Thursday, November 06, 2008

What it's like to be bipolar

There is a particular kind of pain, elation, loneliness, and terror involved in this kind of madness. When you're high it's tremendous. The ideas and feelings are fast and frequent like shooting stars, and you follow them until you find better and brighter ones.

Shyness goes, the right words and gestures are suddenly there, the power to captivate others a felt certainty. There are interests found in uninteresting people.
Sensuality is pervasive and the desire to seduce and be seduced irresistible. Feelings of ease, intensity, power, well-being, financial omnipotence, and euphoria pervade one's marrow. But, somewhere this changes. The fast ideas are too fast, and there are far too many, overwhelming confusion replaces clarity. Memory goes. Humor and absorption on friend's faces are replaced by fear and concern.

Everything previously moving with the grain is now against....

you are irritable, angry, frightened, uncontrollable, and emerged totally in the blackest caves of the mind.

You never knew those caves were there. It will never end, for madness carves its own reality.

- Kay Redfield Jamison, MD


I don't like standing near the edge of a platform when an express train is passing through.

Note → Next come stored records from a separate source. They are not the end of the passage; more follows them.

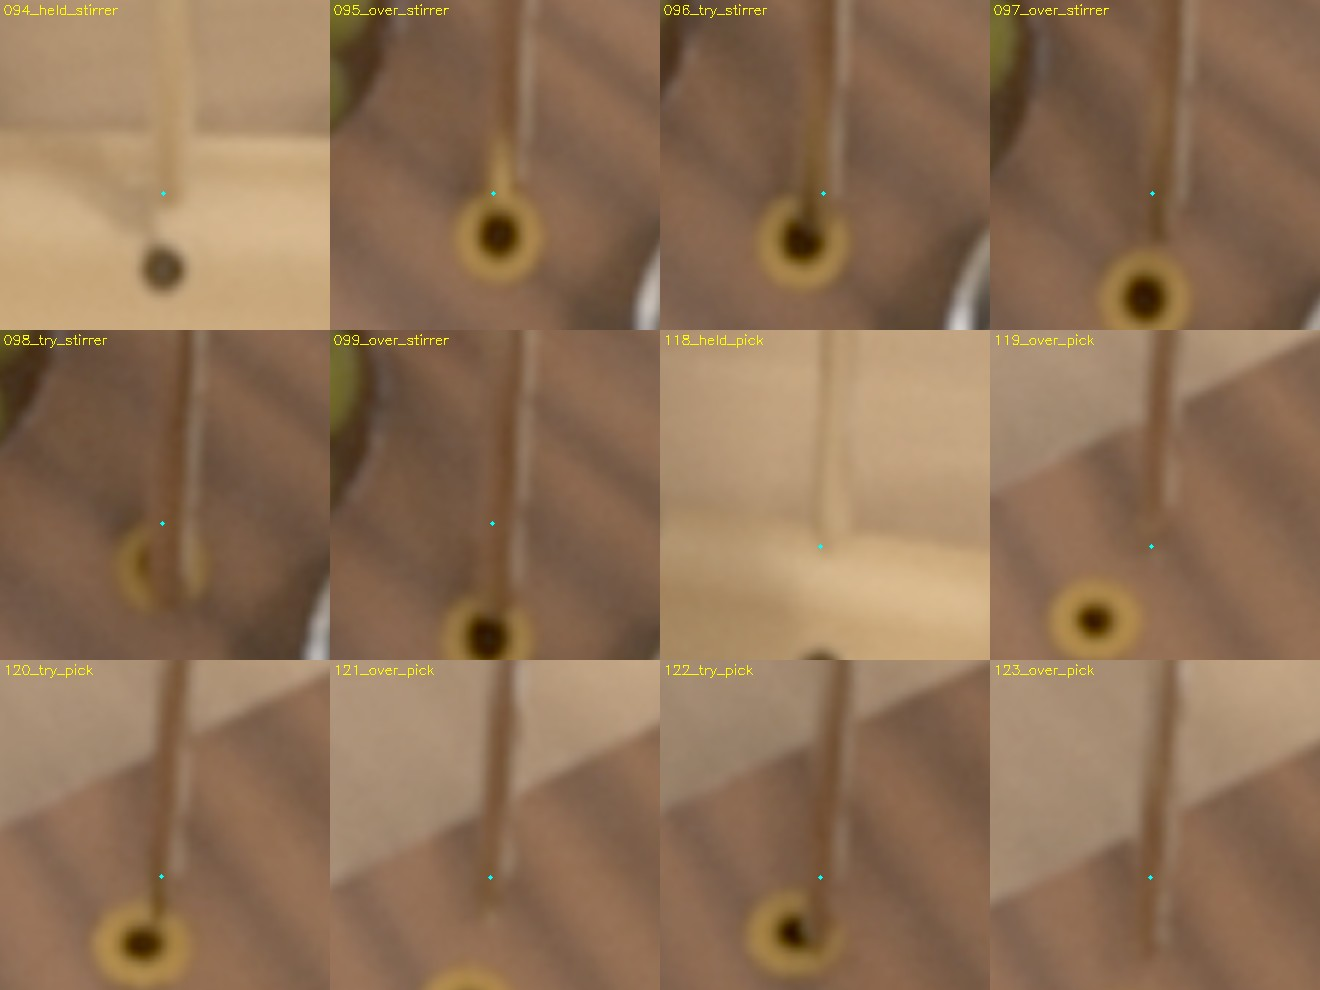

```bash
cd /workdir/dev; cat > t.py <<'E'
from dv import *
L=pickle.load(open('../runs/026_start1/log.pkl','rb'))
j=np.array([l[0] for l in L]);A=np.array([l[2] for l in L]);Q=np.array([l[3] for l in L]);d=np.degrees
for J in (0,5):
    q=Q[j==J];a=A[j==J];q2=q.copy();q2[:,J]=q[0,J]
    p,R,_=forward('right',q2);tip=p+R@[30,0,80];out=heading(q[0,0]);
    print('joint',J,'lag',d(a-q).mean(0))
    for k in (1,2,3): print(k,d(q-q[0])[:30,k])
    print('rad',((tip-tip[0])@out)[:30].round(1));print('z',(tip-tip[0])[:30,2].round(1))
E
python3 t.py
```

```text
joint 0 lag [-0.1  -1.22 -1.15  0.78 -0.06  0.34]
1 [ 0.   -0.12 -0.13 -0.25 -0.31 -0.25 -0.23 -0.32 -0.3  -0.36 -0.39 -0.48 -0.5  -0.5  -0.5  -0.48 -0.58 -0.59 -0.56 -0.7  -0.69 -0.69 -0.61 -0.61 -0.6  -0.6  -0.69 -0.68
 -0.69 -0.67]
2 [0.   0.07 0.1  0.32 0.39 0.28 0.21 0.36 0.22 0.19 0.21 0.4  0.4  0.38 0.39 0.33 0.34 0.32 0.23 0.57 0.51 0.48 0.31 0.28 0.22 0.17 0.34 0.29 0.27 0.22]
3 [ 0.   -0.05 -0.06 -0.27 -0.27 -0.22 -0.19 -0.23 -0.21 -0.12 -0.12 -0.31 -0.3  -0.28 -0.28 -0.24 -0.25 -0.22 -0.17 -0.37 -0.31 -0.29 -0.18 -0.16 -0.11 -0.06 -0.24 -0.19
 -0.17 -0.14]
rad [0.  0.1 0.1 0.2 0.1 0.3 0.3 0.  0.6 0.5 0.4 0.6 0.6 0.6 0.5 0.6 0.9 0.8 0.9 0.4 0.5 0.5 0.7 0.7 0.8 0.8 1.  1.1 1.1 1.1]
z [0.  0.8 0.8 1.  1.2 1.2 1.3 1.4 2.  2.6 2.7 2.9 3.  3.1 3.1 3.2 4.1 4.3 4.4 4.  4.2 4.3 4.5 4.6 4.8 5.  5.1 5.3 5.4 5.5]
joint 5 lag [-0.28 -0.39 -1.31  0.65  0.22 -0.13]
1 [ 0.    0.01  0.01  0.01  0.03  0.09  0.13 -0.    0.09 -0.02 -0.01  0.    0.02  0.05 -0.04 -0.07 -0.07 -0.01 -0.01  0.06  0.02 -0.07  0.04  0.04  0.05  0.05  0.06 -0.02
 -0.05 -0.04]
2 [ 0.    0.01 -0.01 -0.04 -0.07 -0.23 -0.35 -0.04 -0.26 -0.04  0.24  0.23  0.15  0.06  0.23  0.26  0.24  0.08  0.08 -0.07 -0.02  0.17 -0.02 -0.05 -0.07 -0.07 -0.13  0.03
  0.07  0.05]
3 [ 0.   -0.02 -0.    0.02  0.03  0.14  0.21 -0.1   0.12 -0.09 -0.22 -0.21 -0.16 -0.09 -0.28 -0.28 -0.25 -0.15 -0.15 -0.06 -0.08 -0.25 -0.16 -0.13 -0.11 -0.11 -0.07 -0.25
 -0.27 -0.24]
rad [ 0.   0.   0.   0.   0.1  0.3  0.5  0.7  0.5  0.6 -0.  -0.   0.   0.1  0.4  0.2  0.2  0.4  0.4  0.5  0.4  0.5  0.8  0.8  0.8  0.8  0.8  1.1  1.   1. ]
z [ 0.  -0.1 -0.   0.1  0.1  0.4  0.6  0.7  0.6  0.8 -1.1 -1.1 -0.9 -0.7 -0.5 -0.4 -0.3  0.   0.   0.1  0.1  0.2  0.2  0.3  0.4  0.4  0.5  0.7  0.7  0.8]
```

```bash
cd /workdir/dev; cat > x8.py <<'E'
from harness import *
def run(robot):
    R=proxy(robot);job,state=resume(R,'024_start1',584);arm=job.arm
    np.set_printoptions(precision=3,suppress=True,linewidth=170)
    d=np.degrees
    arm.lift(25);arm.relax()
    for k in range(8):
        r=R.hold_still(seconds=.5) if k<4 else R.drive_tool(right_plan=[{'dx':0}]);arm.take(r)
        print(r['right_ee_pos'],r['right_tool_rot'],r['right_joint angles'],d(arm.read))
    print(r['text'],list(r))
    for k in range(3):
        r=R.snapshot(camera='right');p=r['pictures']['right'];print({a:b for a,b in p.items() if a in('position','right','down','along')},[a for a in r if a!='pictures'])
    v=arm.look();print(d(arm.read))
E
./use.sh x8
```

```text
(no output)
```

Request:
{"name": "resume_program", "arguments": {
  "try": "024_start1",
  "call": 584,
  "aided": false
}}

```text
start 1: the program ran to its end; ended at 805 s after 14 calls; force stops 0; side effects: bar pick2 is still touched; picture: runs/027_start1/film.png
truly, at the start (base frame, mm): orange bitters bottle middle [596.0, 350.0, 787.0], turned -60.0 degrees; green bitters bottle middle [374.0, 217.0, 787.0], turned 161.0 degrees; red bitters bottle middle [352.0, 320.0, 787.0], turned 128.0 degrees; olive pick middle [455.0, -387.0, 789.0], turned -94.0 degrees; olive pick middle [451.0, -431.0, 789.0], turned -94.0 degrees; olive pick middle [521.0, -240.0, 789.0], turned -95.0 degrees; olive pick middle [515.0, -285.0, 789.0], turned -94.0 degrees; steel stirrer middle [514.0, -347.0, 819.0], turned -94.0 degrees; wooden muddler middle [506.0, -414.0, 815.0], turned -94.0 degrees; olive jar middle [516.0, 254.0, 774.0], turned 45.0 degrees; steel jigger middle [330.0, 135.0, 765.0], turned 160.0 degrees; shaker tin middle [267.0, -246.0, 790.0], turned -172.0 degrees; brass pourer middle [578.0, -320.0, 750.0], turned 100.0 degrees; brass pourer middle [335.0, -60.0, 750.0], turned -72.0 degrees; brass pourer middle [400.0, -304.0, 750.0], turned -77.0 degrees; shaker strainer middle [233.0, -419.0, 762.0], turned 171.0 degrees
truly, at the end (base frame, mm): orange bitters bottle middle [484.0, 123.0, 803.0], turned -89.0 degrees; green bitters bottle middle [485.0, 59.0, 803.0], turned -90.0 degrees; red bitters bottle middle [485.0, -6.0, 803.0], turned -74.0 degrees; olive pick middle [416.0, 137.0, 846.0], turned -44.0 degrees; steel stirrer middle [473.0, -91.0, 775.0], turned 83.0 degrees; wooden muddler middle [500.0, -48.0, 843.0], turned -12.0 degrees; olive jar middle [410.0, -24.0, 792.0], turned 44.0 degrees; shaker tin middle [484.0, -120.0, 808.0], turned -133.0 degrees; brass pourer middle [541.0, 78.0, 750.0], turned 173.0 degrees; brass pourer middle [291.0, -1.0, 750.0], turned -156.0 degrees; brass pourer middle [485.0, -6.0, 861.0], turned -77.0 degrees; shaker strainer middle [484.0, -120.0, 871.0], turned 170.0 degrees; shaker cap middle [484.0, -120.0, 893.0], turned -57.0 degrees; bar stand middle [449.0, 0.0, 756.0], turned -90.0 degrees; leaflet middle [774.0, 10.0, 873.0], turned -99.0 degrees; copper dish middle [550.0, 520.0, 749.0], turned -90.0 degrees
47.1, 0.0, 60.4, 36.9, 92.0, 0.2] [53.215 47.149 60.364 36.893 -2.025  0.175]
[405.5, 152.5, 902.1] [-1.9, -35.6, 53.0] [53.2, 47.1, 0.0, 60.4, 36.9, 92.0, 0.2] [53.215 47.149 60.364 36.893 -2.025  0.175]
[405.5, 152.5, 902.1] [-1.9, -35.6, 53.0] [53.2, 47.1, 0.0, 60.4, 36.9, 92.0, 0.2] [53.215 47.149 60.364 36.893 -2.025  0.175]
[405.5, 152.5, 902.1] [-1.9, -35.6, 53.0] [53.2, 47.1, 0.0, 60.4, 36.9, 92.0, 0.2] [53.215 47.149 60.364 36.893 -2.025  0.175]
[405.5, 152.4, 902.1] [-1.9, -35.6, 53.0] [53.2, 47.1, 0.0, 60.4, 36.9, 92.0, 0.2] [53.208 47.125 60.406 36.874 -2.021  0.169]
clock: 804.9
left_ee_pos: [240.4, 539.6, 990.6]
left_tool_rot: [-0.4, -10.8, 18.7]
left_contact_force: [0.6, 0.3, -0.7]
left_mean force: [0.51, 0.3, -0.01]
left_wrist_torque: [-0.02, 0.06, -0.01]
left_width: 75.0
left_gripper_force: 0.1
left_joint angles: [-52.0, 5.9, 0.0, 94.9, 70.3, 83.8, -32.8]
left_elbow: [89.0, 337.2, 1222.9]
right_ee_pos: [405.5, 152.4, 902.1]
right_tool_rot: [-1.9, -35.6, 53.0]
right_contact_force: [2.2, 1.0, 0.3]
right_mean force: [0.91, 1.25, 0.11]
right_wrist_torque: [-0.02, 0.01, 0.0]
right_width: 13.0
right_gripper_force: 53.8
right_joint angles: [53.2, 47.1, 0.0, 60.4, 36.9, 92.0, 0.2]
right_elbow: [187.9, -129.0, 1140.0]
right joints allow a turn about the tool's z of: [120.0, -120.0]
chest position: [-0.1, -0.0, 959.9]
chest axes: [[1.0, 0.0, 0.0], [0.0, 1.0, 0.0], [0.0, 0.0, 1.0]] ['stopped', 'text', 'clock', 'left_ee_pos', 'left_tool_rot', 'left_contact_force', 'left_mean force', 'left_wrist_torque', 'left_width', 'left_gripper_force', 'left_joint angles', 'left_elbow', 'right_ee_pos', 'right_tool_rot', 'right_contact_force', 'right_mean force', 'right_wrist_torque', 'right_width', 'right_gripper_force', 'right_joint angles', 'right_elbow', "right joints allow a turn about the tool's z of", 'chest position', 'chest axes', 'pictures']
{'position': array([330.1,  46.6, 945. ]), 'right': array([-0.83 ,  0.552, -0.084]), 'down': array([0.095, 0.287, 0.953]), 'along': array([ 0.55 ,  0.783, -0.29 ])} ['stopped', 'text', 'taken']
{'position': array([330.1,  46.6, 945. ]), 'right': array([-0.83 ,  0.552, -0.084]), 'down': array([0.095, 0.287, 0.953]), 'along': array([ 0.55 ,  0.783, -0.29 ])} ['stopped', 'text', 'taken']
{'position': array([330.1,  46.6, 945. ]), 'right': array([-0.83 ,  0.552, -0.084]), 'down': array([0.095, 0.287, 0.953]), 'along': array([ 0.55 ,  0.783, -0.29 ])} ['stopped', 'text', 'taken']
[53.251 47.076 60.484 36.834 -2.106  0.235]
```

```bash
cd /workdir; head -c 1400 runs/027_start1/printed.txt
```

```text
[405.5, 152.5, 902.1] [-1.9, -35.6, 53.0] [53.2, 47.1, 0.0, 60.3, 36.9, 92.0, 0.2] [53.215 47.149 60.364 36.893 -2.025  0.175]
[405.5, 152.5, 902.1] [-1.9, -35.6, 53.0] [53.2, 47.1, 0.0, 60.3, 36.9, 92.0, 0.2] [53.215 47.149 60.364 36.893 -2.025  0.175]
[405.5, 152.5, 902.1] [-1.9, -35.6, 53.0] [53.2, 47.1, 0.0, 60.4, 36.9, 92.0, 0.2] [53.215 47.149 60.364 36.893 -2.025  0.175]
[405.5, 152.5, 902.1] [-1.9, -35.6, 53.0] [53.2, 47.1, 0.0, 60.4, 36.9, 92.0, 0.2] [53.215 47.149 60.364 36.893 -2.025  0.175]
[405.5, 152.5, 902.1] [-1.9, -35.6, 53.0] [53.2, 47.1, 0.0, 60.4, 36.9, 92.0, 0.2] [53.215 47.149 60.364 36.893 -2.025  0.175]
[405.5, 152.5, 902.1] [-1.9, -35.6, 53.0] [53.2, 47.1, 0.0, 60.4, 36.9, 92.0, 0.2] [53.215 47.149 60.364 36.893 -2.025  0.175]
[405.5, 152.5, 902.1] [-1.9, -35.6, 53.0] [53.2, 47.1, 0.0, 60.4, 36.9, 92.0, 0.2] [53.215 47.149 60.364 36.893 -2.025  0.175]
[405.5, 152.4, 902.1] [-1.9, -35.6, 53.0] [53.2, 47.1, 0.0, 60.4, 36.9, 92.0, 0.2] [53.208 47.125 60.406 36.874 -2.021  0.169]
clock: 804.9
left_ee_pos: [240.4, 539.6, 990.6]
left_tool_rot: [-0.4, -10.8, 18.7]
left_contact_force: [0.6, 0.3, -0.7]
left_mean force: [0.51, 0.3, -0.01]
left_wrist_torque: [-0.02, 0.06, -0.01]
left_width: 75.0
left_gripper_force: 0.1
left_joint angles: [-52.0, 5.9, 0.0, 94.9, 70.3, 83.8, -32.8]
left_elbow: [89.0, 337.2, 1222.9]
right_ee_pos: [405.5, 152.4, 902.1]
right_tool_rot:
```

I like to stand right back and if possible get a pillar between me and the train. I don't like to stand by the side of a ship and look down into the water. A second's action would end everything. A few drops of desperation.

- Winston Churchill (1874-1965)

Monday, November 03, 2008

Angels

Don't worry...no Robbie Williams in sight.

I was thinking last night, as Will and I talked about my latest episode, about the people who were always there for me before my betrothed.
They never knew, never saw the scars or the pills. But still they were there...and of course they did know, because I'm crap at hiding things.

Now there are three photos above my bed..a white camellia in the middle, Will and I at prom on the left, and on the right there are my girls. Four girls in beautiful dresses hanging above my bed. I like to think that they are watching over me, that as I lay in bed sleeping or watching a movie or just hiding from the rest of the world, they are there to help me still.

We don't talk that often, as life has thrown us all over the UK. We have new friends, in new homes with new lives. But when I look up through the tears of bipolar, or just of life, we are all there together - happy and full of hope for our lives outside of Guernsey.

Over the two years some of us have gotten engaged, one of us had a baby and three of us continue to battle with mental illness.

Here's to all of us meeting up again one day, getting dressed in our best and going out with hope in our eyes...so there'll be a few extra boys, a gorgeous baby girl and hours of therapy sessions...still they'll be there to hold my hand, my purse and (hopefully not) my hair.